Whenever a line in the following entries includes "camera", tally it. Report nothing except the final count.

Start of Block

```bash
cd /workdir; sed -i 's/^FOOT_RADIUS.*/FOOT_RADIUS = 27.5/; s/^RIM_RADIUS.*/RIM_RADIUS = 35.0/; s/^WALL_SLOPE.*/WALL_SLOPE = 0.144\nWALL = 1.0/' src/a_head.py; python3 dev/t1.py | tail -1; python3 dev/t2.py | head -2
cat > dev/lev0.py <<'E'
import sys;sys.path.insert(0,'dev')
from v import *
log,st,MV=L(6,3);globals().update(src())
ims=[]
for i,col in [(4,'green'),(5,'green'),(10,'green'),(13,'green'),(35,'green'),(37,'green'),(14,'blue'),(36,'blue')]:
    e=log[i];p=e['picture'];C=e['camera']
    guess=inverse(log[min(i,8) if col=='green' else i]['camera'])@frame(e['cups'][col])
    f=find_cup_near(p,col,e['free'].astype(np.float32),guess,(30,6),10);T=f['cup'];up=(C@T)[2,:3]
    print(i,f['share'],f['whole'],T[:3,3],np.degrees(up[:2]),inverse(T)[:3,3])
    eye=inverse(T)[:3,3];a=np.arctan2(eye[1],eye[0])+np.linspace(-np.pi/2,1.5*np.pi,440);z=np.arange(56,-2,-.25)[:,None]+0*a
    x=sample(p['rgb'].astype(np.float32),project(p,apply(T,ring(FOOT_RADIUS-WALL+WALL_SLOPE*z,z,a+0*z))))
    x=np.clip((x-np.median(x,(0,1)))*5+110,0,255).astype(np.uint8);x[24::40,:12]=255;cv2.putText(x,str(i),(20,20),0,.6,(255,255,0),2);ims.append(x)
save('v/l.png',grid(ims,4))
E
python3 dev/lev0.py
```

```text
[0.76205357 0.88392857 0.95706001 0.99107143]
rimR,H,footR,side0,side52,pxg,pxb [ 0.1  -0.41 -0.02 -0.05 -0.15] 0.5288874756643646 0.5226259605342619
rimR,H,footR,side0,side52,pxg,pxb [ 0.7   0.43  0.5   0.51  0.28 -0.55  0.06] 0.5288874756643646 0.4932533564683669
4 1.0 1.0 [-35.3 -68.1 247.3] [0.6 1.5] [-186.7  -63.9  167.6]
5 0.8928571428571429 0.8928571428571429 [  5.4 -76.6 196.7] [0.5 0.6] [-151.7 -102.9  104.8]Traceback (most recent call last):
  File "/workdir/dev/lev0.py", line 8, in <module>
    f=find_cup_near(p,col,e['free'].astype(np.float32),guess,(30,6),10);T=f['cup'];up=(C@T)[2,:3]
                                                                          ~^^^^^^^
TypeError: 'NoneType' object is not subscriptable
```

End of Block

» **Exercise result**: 2